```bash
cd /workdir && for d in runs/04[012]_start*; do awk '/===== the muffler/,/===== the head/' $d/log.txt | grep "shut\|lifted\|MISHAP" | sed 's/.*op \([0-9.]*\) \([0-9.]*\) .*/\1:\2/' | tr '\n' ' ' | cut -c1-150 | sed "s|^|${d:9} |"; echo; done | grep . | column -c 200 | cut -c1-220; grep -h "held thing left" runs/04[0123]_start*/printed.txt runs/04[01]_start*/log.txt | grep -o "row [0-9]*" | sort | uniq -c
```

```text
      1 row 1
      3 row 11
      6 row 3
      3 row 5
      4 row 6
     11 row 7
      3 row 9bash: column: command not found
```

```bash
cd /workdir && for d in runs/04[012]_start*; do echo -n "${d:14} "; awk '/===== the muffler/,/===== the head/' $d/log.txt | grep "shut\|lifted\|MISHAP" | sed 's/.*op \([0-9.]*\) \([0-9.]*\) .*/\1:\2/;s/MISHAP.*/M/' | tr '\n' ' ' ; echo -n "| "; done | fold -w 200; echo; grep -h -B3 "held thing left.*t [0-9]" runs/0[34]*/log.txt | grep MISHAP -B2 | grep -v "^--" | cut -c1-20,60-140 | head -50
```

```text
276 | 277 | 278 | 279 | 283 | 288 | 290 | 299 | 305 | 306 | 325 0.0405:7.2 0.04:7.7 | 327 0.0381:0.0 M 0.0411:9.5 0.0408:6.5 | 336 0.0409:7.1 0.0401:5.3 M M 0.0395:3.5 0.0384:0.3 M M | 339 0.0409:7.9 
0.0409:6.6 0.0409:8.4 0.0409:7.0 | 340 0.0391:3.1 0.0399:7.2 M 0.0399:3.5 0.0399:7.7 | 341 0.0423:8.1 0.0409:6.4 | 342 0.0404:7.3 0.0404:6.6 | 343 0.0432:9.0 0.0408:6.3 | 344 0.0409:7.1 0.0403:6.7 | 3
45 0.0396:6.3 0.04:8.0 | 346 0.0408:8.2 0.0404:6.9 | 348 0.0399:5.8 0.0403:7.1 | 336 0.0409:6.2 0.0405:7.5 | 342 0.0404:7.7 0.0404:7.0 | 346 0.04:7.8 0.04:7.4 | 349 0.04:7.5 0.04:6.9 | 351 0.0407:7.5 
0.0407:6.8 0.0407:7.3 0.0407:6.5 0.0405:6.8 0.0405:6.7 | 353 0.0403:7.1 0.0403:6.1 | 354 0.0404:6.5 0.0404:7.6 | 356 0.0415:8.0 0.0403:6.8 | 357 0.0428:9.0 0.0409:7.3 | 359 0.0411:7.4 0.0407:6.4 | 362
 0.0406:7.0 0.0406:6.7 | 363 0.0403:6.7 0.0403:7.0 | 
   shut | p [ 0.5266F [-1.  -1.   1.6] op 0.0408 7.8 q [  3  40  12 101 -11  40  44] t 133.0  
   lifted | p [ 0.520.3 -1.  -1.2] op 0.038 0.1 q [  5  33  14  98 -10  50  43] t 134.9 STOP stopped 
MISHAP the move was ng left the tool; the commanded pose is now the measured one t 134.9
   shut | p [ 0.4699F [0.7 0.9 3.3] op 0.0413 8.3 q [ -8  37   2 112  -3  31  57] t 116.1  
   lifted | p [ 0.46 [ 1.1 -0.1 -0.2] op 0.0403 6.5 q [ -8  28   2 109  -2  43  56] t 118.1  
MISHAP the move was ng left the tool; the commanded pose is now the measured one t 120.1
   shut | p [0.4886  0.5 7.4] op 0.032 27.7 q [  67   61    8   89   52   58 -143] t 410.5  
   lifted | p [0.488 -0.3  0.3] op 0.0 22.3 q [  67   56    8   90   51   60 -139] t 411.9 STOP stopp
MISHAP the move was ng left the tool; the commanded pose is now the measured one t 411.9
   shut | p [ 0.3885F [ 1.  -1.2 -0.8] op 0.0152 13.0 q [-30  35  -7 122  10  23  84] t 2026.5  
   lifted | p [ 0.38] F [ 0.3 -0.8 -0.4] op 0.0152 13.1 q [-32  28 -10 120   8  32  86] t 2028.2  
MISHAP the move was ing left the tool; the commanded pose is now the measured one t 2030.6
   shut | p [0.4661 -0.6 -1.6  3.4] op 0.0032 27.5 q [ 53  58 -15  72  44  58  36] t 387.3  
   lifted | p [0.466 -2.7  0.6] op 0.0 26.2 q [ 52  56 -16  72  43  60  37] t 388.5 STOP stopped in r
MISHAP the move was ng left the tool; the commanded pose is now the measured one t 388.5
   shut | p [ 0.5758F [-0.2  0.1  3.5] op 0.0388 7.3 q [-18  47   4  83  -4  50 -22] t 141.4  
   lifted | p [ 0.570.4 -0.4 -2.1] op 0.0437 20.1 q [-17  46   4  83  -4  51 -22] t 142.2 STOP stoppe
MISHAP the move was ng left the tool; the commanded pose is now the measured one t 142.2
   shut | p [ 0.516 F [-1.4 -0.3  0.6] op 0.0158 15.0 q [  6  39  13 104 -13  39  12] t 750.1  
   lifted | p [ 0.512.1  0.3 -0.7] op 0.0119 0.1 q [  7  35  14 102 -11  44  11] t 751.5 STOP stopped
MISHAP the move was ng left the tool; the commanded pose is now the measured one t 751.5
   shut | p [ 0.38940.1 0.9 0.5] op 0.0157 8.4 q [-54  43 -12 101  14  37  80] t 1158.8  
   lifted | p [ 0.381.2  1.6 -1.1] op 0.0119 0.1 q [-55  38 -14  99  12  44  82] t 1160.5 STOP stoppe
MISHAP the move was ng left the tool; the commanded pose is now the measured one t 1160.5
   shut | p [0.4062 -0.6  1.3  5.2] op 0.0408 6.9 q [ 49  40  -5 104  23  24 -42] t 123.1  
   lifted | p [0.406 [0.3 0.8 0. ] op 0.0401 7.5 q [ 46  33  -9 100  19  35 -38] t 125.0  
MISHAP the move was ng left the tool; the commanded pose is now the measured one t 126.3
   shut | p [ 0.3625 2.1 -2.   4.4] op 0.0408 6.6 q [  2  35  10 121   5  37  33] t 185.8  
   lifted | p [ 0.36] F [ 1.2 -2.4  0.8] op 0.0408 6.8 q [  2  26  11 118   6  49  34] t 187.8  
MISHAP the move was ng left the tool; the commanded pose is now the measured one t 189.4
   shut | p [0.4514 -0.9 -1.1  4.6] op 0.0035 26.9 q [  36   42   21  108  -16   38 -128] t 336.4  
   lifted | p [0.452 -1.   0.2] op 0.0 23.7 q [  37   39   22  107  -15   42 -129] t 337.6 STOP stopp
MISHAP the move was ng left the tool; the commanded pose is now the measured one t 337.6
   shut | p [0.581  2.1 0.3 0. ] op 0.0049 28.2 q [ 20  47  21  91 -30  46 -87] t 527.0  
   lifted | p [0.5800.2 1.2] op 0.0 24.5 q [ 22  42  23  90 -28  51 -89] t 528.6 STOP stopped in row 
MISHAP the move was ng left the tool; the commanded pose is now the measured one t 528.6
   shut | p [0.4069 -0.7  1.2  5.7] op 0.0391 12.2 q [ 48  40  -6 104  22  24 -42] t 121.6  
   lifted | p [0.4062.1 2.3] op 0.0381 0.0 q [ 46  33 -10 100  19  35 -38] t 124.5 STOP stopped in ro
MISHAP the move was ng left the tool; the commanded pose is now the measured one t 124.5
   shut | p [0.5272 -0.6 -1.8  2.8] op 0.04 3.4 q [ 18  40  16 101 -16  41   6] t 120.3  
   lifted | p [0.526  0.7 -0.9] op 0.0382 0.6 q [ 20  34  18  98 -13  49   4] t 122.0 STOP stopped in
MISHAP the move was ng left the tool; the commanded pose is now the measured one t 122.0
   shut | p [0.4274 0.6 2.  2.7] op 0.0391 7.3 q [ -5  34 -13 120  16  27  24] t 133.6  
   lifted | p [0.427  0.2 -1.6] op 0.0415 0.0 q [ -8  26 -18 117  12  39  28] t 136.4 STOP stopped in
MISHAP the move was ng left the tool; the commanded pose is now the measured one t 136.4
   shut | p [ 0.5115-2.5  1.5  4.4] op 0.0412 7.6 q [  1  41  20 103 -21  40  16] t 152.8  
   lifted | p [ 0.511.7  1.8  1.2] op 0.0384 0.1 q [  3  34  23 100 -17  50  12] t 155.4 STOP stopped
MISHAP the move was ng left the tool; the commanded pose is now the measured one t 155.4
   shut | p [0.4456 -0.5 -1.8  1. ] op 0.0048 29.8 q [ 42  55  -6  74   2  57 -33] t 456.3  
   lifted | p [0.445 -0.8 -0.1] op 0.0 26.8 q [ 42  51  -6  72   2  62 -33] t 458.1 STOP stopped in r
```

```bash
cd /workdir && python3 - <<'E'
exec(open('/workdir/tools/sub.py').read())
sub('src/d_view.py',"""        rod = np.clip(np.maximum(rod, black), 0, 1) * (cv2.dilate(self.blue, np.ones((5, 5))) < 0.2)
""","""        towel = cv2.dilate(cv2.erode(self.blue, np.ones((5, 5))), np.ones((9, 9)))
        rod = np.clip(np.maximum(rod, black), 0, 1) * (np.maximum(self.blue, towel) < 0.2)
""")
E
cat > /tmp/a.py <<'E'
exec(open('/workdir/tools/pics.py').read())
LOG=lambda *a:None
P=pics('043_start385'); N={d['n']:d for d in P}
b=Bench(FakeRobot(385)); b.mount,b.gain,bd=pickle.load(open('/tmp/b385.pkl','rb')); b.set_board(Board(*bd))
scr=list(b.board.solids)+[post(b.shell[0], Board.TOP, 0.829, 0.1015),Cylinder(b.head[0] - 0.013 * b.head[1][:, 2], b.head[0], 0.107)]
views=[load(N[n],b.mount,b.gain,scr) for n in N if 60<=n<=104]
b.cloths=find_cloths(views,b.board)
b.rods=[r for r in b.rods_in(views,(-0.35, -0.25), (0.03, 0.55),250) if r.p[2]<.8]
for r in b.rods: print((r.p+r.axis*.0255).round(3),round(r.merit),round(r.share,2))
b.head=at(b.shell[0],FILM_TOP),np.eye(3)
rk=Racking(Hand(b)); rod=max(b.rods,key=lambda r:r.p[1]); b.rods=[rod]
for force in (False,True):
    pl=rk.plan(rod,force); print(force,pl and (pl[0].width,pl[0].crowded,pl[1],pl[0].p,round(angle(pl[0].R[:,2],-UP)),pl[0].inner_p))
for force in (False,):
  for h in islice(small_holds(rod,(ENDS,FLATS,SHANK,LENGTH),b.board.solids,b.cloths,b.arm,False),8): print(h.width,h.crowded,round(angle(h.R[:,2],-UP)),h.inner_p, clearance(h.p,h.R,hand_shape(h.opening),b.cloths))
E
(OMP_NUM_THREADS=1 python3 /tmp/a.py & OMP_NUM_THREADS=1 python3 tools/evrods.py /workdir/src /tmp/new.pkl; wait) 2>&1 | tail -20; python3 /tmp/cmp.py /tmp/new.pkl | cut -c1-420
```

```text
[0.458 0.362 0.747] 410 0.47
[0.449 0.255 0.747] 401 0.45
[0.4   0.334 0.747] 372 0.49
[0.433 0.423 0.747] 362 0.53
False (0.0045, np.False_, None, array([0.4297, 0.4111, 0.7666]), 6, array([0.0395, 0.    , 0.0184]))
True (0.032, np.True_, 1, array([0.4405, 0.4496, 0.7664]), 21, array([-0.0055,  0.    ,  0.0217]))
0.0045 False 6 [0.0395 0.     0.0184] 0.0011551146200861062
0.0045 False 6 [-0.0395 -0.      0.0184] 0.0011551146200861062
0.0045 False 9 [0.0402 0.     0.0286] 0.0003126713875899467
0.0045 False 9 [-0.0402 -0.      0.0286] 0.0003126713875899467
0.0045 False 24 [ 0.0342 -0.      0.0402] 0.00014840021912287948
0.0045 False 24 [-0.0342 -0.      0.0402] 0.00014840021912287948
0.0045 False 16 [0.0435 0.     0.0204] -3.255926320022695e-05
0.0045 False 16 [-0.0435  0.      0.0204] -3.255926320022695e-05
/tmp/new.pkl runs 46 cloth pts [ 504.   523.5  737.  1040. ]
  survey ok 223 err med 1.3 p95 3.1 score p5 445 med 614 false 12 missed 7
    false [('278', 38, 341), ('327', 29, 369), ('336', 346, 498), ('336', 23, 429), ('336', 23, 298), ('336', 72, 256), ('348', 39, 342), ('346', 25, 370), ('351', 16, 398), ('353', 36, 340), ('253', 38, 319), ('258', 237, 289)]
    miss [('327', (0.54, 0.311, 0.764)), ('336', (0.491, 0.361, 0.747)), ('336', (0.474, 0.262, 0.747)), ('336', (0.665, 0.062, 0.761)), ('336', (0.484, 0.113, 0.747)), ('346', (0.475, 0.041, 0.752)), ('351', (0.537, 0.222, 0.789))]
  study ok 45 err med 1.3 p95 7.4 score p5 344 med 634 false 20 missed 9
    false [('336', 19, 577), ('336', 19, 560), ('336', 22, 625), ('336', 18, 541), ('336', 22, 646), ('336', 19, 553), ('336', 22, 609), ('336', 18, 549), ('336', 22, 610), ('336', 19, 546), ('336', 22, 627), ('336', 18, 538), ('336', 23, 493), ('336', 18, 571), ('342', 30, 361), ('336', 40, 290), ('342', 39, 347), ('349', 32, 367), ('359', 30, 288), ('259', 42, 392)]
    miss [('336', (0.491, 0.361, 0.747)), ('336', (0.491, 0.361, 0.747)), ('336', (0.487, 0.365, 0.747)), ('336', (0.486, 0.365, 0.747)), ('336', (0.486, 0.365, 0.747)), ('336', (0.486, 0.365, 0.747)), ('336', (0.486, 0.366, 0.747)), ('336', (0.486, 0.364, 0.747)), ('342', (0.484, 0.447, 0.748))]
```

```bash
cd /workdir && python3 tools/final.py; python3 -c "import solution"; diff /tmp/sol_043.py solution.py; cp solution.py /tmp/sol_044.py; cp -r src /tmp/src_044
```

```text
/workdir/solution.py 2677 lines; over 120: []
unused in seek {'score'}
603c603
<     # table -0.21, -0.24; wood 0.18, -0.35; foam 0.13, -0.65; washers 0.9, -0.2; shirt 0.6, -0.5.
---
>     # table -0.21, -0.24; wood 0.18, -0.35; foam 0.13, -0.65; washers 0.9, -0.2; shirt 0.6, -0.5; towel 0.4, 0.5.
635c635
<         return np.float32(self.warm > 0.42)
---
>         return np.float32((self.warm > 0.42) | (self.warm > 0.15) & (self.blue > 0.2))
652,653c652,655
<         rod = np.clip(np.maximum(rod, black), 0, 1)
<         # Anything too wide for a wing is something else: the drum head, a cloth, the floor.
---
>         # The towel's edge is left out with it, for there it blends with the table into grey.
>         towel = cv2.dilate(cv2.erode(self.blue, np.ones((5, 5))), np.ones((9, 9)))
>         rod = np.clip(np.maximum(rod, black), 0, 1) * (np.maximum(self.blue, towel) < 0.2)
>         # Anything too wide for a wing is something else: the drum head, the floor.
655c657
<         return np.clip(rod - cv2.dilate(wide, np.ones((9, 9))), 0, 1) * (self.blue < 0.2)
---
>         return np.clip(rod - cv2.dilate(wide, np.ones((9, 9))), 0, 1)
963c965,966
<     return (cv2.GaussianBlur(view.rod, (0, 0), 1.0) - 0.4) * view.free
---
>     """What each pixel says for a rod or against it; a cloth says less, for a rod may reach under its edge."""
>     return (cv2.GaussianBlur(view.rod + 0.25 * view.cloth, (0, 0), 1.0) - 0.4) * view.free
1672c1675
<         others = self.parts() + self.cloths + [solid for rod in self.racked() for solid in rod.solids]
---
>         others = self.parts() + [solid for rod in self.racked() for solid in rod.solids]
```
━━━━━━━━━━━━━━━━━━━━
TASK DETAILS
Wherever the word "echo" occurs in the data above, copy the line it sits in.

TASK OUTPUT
cd /workdir && for d in runs/04[012]_start*; do awk '/===== the muffler/,/===== the head/' $d/log.txt | grep "shut\|lifted\|MISHAP" | sed 's/.*op \([0-9.]*\) \([0-9.]*\) .*/\1:\2/' | tr '\n' ' ' | cut -c1-150 | sed "s|^|${d:9} |"; echo; done | grep . | column -c 200 | cut -c1-220; grep -h "held thing left" runs/04[0123]_start*/printed.txt runs/04[01]_start*/log.txt | grep -o "row [0-9]*" | sort | uniq -c
cd /workdir && for d in runs/04[012]_start*; do echo -n "${d:14} "; awk '/===== the muffler/,/===== the head/' $d/log.txt | grep "shut\|lifted\|MISHAP" | sed 's/.*op \([0-9.]*\) \([0-9.]*\) .*/\1:\2/;s/MISHAP.*/M/' | tr '\n' ' ' ; echo -n "| "; done | fold -w 200; echo; grep -h -B3 "held thing left.*t [0-9]" runs/0[34]*/log.txt | grep MISHAP -B2 | grep -v "^--" | cut -c1-20,60-140 | head -50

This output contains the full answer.